Nouilles de Lan Zhou ($)

1006 St Laurent Blvd.; (514) 800-2959; open M-F 11am-9pm, Sa-Su 11am-9:30pm

Yep, it’s the obligatory hole-in-the-wall noodle shop listing—but wait, hear us out. You, a savvy budget traveler, are looking for a large quantity of delicious food for not a lot of money. Meet Lan Zhou and his hand-pulled noodles: they’re (the noodles, not Lan Zhou) plopped by the fistful into a rich, complex broth, topped with fresh veggies and meats, and drizzled with chili oil globules if you’re feeling spicy. Brought to you near-boiling-hot by a scarily efficient waiter in under five minutes, they’re as close to China as you’ll get in a Canadian meal. Go for the small unless you’re really looking to chow down: a medium could feed a family of three, and a large could probably feed a baseball team.

Noodles from $7 CAD; vegetarian option available; wheelchair accessible

Arepera ($)

73 Rue Prince Arthur E; (514) 588-7477; open daily 8am-5:30pm

What do you mean you didn’t come to Montréal to eat Venezuelan food? Let the signature arepas at Arepara in Plateau-Mont-Royal change your mind: cheesy, doughy, and drizzled with acidic avocado sauce, they’re perfect as a large snack or small meal after a hike through the park. The naturally gluten-free arepas can suit every dietary need from vegan (try the garlic mushrooms) to “watched too much Bizarre Foods” (try the minced shark). Take them to go, or stay for a meal in the sweetly gaudy dining room: the alarmingly realistic paintings of The Beatles may haunt your dreams. Depending on what kind of night you’re trying to have, pair your arepa with a custardy coconut flan or a Montréal-sourced gluten-free beer.

Arepas from $7 CAD; vegetarian and vegan options available; wheelchair accessible

Maison Christian Faure ($$)

355 Place Royale; (514) 508-6453;; open daily 8am-7pm

You totally made the frugal choice picking Montréal over Paris, so why not plow some of those savings back into French-quality pâtisserie? At Maison Christian Faure in Vieux-Montréal, you’ll probably feel faint at least twice: once when you taste the Platonic ideal of a canelé bordelais or macaron, then again when you see the bill. Pick your money-spending mantra (YOLO! Treat yo’ self!) and roll with it, since these meticulously-constructed pastries are too good to pass up. Have your just desserts in the airy, Instagrammable parlor room (they also serve a mean cappuccino) or take them to go for a slight discount—nothing says “French elegance” like jamming an eclair into your mouth on the sidewalk.

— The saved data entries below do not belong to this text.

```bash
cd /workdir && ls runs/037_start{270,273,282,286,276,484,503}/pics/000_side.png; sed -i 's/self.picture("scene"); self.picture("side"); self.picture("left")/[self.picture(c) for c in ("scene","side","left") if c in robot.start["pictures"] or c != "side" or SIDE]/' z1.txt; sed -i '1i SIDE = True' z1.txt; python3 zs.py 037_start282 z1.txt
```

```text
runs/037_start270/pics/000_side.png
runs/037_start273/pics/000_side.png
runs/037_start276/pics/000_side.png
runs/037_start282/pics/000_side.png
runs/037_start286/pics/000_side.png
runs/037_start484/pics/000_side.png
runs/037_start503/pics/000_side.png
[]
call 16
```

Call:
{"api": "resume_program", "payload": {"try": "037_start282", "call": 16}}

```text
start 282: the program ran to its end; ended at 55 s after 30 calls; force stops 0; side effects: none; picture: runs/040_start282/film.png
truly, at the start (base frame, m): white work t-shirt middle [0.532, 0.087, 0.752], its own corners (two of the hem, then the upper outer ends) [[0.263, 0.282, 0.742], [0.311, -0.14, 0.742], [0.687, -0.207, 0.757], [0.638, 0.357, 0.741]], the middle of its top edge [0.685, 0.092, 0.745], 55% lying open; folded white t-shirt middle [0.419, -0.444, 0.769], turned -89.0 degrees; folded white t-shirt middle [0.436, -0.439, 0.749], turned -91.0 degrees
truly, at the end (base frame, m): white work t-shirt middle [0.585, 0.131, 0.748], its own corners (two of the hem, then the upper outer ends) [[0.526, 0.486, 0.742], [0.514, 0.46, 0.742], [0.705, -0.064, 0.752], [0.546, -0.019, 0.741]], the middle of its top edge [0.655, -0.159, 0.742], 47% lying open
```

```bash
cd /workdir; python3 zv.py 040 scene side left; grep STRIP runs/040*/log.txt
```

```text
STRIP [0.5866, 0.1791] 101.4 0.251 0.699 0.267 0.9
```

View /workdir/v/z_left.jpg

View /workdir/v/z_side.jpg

Pastries from $6 CAD; cash only; vegetarian options available; wheelchair accessible

Le Petit Sao ($$)

1870 Rue du Centre; (514) 543-0988;; open M-W 11:30am-9pm, Th-Sa 11:30am-9:30pm

We would be more cynical about this Vietnamese joint’s blatant thirst for Instagram fame if the food—bright, fresh rice bowls and pho—wasn’t so damn tasty. It’s like finding out that really attractive person is also super smart and nice: you can’t have it all, Jessica! In the case of this local chain’s latest outpost (in up-and-coming Pointe-Saint-Charles), the pink-and-teal color scheme and proliferation of succulents go down easy with a heaping bowl of “General Sao” fried cauliflower and a cold Thai beer. Once you’re done posing your tofu rolls against the pop art-y mural (done by a local street artist, of course), head back to the counter for a matcha and white chocolate cookie. A super-friendly bilingual staff is happy to help you decode the menu over a soundtrack vacillating from Frank Ocean to Simon and Garfunkel.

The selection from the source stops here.